Художник Милькин… Я уже сказал о нем несколько слов там, где рассказывал о генерале Голеевском. Это был уже очень немолодой человек, питомец петербургской Академии художеств, ученик Репина и передвижников. Я никогда не видал ни одной из его картин, но другие художники о нем отзывались не без уважения, что редкость в этой среде. За границей он работал довольно долго и не без успеха, в том смысле, что его допускали в большие салоны, и даже имел некоторое количество наград, в том числе серебряную медаль.
Для нашего университета Милькин был ценен тем, что многое мог порассказать о своих учителях, об Академии художеств, о русском искусстве. Это было тем более важно, что немцы старались всячески обесценить русскую культуру, и в самом лагере находилось много русских, которые с каким-то странным мазохизмом шли в данном отношении за немцами. В это же самое время в органе Жеребкова печатались статьи, имевшие задачей показать, что русский язык почти весь состоит из заимствований из готского языка и что если эту наслойку удалить, то останется нечто вроде животного мычанья. Поэтому рассказы Милькина об Айвазовском, Репине, Антокольском, Шишкине, Левитане и обо многих других оказались более чем кстати. В какой-то момент относительного либерализма Милькин был выпущен по болезни, но не сумел вовремя скрыться. Он был взят во время больших облав осени 1942 года и отправлен в Германию, где и погиб
[924].
Как не помянуть Муратова, рабочего-металлиста и вместе с тем псевдоцыганского певца. Я не знаю, что за металлургист
[925] в нем скрывался, но в своем лжецыганском жанре это был первый сорт.

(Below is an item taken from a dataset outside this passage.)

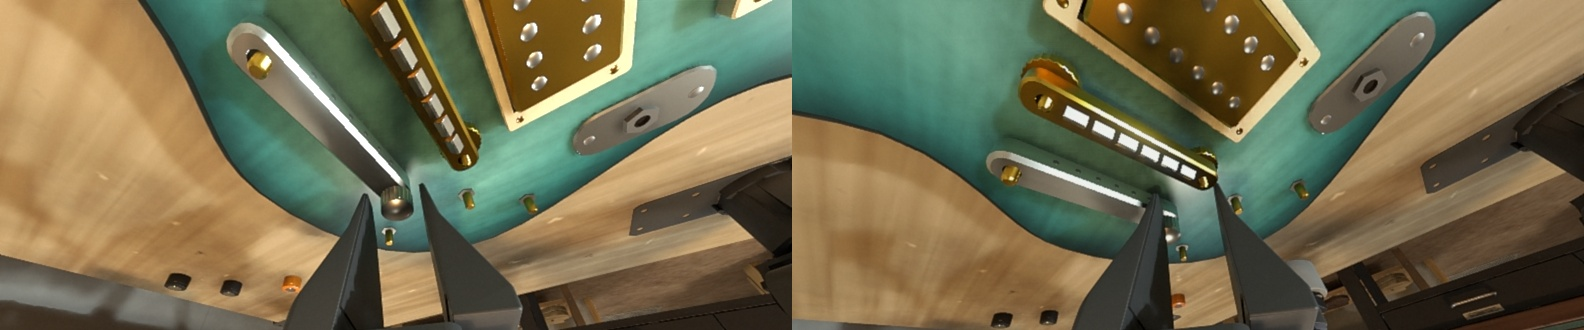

Голос у него был вкрадчивый, выразительный, то с лукавством, то с нежностью, и слушали его все с удовольствием, даже те, кто на воле не переносил цыганщины. Как было не поддаться очарованию в теплый солнечный осенний вечер, когда с особой силой чувствовалось одиночество, и мысли направлялись к родному очагу, к родному присутствию? Даже лагерные немцы сходились и, вероятно, тоже ощущали по-своему оторванность от всего, что близко и дорого, а Муратов под аккомпанемент гитары пел и пел раздирательные романсы.
Я встретился с Муратовым уже после освобождения Франции. Мы с ним были делегированы от компьенцев на какое-то собрание представителей русских организаций. После собрания я решил пойти домой пешком, а он отправился проводить меня, и вот наш разговор:
Я: Где же вы жили после вашего освобождения из лагеря?
Он: Немцы отправили меня в Германию на работу.
Я: Как, почему, на какую работу?
Он: Я подписал обязательство поехать в Германию.
Я: Когда же?
Он: При освобождении из лагеря.
Я: Как, с вас брали такое обязательство? Ни от меня, ни от всех, кого я знаю, ничего подобного не требовали.
Он: Не знаю, как это случилось, но я подписал такую бумажку и поехал.
Я: Где же вы жили там, в лагере или как вольный рабочий?
Он: Зачем же в лагере? Конечно, как вольный рабочий.